Portuguese food isn’t as famous as French, Italian, or even Spanish, but it has strongly influenced world cuisine. Portuguese have changed history by cruising the world during the age of discoveries. We reached unknown places and traded with Africa, America, and Asia, even reaching Japan. Furthermore, many Portuguese emigrated worldwide, seeking a better life and spreading Traditional Portuguese Food worldwide.
All these events impacted Portuguese cuisine and left a trace of our cuisine worldwide. Piri-Piri, our pastry, fios de ovos, tempura, tea, Piri-Piri chicken, and Pan de castella are some examples of our influence on world cuisine.
In this article, we will explore the main aspects of Portuguese cuisine in general and the best typical dishes to eat in Portugal in particular.
One of the most important things you must remember is that the Portuguese love food! We easily do hundreds of kilometers just to eat a specific dish or go to a particular restaurant. Plus, we are always thinking about the next meal – even while eating. So, food is a big deal in Portugal! It is always a good opportunity to join family and friends on a traditional Portuguese dish. Oh, we forgot to mention, to the Portuguese, there’s nothing like Portuguese food, it’s the best in the world.
As Portuguese foodies with extensive knowledge of Portuguese food (we do eat several times a day…), we created this guide to help you understand better the traditional Portuguese cuisine.
What should you know about t
raditional Portuguese food?
Each region has its own traditional dishes
Although Portugal is a very small country, each region has its typical plates creating a huge variety of dishes and an incredibly diverse cuisine.
In the North of Portugal, the food is typically heavy – it’s farmer’s food, like Feijoada, Cozido, and different kinds of sausages. Fish and seafood are predominant by the coast, so you’ll see plenty of grilled Sardines, clamshells, and octopus. Some of the typical dishes of the south of Portugal are Açorda, Sopa da Pedra, and Xarém.
Staple ingredients of
traditional Portuguese cuisine
Portugal produces exceptional olive oil, and we use it in abundance. Olive oil is used in everything salads, stir-frying, dressing food, or simply dipping bread. We are lucky. We have the opportunity to use top-quality olive oil in every meal.

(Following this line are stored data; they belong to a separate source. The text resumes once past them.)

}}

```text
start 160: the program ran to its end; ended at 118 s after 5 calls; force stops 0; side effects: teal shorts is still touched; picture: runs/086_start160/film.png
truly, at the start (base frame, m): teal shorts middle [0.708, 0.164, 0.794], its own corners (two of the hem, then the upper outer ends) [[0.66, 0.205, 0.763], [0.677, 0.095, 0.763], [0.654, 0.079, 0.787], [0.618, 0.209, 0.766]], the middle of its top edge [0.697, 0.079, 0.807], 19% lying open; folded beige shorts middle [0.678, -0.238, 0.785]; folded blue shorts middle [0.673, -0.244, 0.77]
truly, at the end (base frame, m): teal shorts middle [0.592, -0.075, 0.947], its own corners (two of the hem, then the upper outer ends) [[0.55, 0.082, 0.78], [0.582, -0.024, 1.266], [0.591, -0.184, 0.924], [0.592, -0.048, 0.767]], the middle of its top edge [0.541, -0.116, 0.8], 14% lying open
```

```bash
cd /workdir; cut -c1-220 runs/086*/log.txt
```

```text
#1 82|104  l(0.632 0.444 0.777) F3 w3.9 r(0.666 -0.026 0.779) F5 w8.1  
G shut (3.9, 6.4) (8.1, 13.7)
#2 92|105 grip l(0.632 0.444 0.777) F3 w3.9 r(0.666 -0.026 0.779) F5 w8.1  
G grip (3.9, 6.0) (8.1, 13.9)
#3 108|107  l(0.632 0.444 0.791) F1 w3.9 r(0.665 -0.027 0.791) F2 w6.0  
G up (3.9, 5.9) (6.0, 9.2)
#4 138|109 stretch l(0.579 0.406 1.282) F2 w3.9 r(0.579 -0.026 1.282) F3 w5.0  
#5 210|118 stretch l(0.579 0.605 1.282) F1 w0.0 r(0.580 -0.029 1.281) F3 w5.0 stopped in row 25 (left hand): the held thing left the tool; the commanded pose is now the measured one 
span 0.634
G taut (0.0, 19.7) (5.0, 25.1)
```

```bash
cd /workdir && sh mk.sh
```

Portuguese use onion and garlic in everything; moreover, I think it’s safe to say that we don’t know how to cook without onion and garlic.
Portuguese traditional food isn’t spicy, we don’t use too many condiments, and most of the time, only salt. Besides some dishes, traditional Portuguese food is healthy – it is regarded as part of the Mediterranean diet with plenty of fruit and vegetables, fish, and olive oil.
Cod’s special place in Portuguese cuisine
Portugal is Europe’s 3rd highest per capita fish consumption, and codfish is the main reason. Portuguese love codfish but salted cold. We even say that there are more than 365 ways to cook cod (in Portugal, Cod is Bacalhau). One for each day of the year… We never counted them, but we believe that there are even more!
Cod/Bacalhau is so important in Portuguese food that the Portuguese don’t even regard cod/bacalhau as a fish! It has its own category. There is fish, meat, and cod/Bacalhau.
What to eat in Portugal – Best Traditional Portuguese dishes
Typical Portuguese snacks
Chouriço is a traditional sausage that is cured, smoked, and fermented. It is mainly made with pork, fat, salt, red pepper paste, garlic, and wine. There is a wide variety of Chouriços, and each region or even family has its own recipes and uses different seasonings. Traditionally, the best chouriços come from Trás-os-Montes and Alentejo.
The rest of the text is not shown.